- Labor evangelizadora iniciará el próximo 15 de enero y se espera que para esa fecha los misioneros sean alrededor de 24 mil
- Los misioneros irán de casa en
casa, invitando a las personas
a los puntos de reunión para
escuchar las charlas de Nueva Vida
Moisés Martínez y Lucía Vargas [email protected]
Centenares de cruces de madera alzadas al viento mientras se escuchaba una bendición del cardenal Miguel Obando y Bravo, fue el momento que simbolizó el envío de 16,500 misioneros de la Arquidiócesis de Managua, Masaya y Carazo a una labor evangelizadora en todos los barrios, comunidades, comarcas y casas de habitación.
Esta ofensiva religiosa de la Iglesia Católica es parte de las celebraciones en el 2003, Año Misionero en toda América Central, lo cual significa que todas las Diócesis en los pueblos de la región deben emprender una fuerte labor evangelizadora.
Según monseñor Eddy Montenegro, vocero de la Arquidiócesis de Managua, estos misioneros tienen ahora el deber de ir de puerta en puerta invitando a las personas a escuchar las charlas evangelizadoras.

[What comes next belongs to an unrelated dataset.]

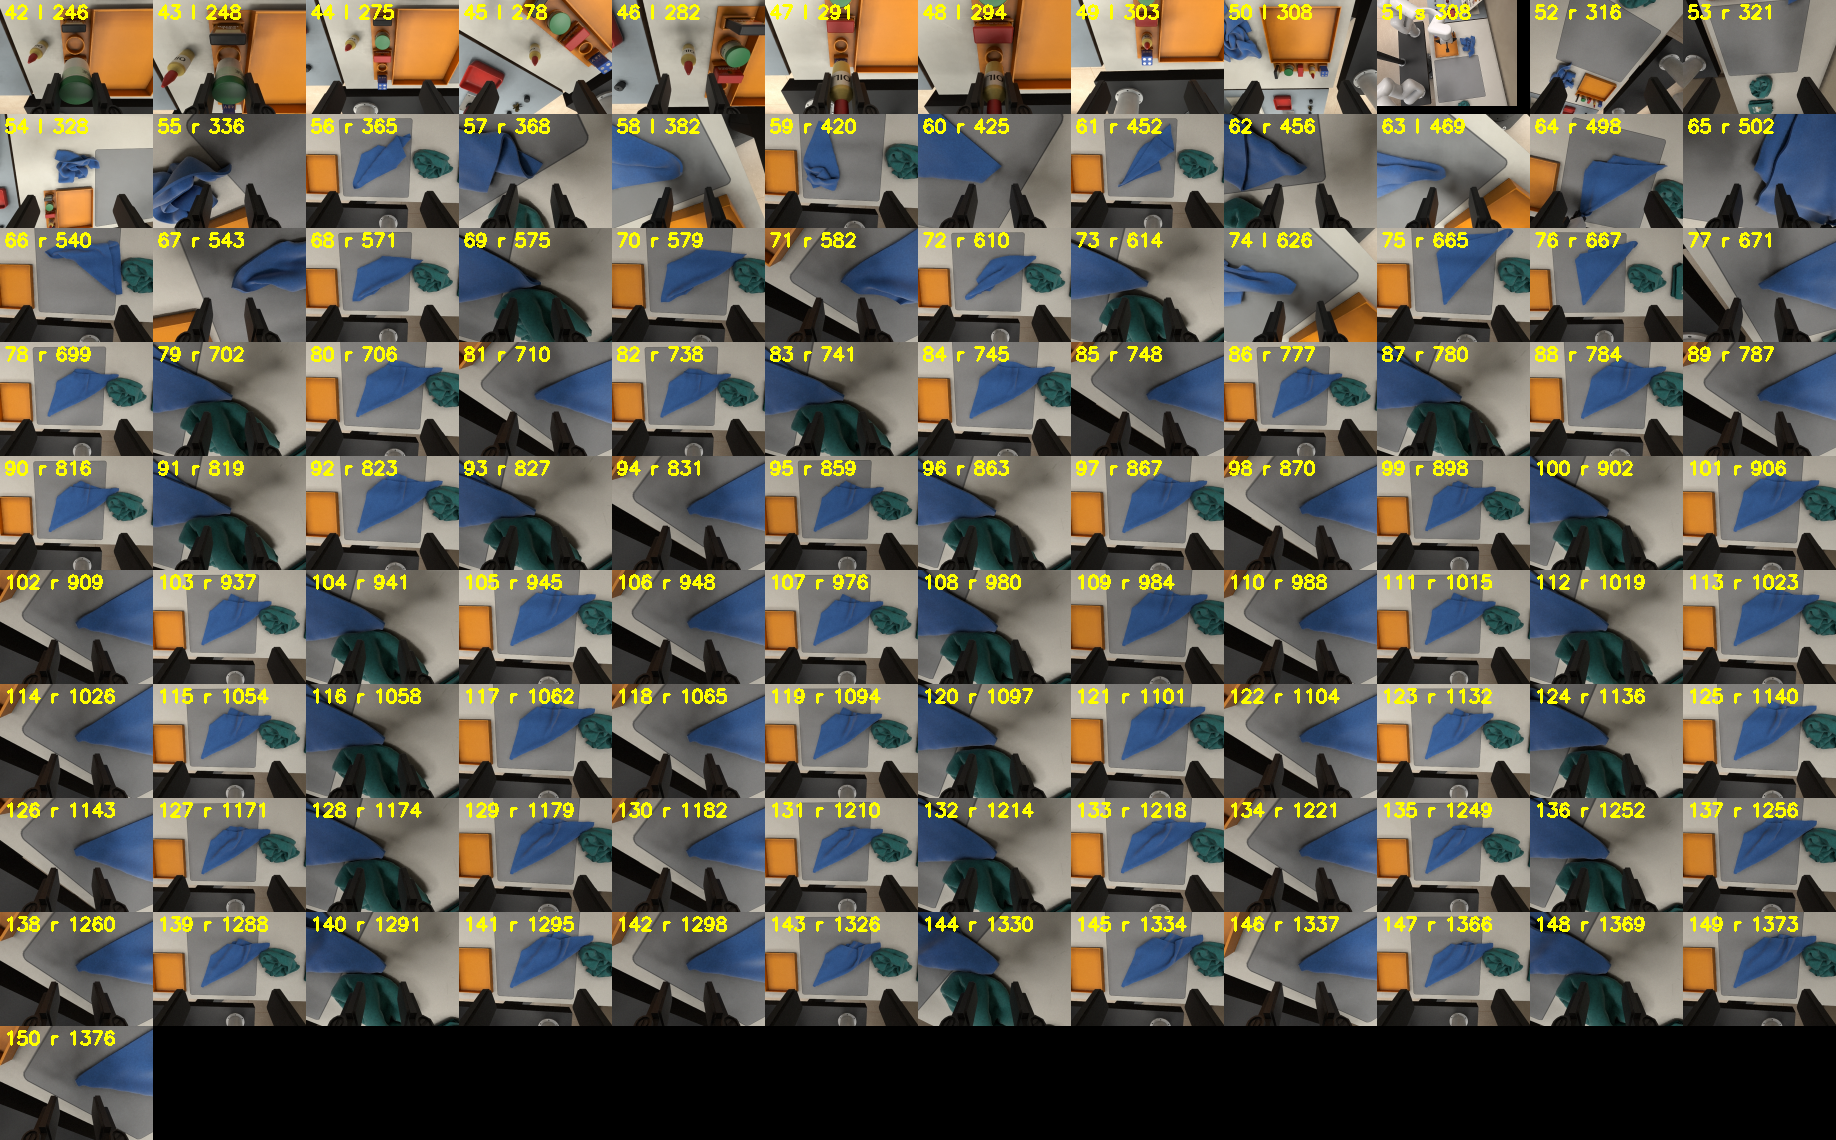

“Luego de escuchar la oración de envío, ya que todo misionero para que sea eficaz en su misión tiene que ser enviado por la Iglesia como envió Cristo a la primera gran misión, deben de ir de casa en casa invitando a las personas a los puntos de reunión para escuchar las charlas de Nueva Vida, y así reconciliarse con Dios y la Iglesia”, apuntó.
Luego que las personas escuchen las primeras charlas, estos grupos están invitados a lo largo del año 2003 a la primera gran conferencia, en la que serán expuestos 32 temas de evangelización.
Durante el acto, un representante de cada una de las cien parroquias de la Arquidiócesis pasó frente al Cardenal para que fuese bendecido en nombre de todos los misioneros que pertenecen a dichas parroquias.
La labor evangelizadora iniciará el próximo 15 de enero y según el mismo monseñor Montenegro, se espera que para esa fecha, los misioneros involucrados en esta tarea sean alrededor de 24 mil.
MISA DEL ENVIO
Ayer el cardenal Miguel Obando Bravo, Arzobispo de Managua, oficializó el Año Misionero con la celebración de la Misa del Envío, a las 11 de la mañana, donde el prelado impuso la cruz a un representante de cada parroquia, y en ese mismo momento el resto de misioneros se impusieron su propia cruz, “en un gesto público del Envío,” explicó monseñor Bismark Carballo.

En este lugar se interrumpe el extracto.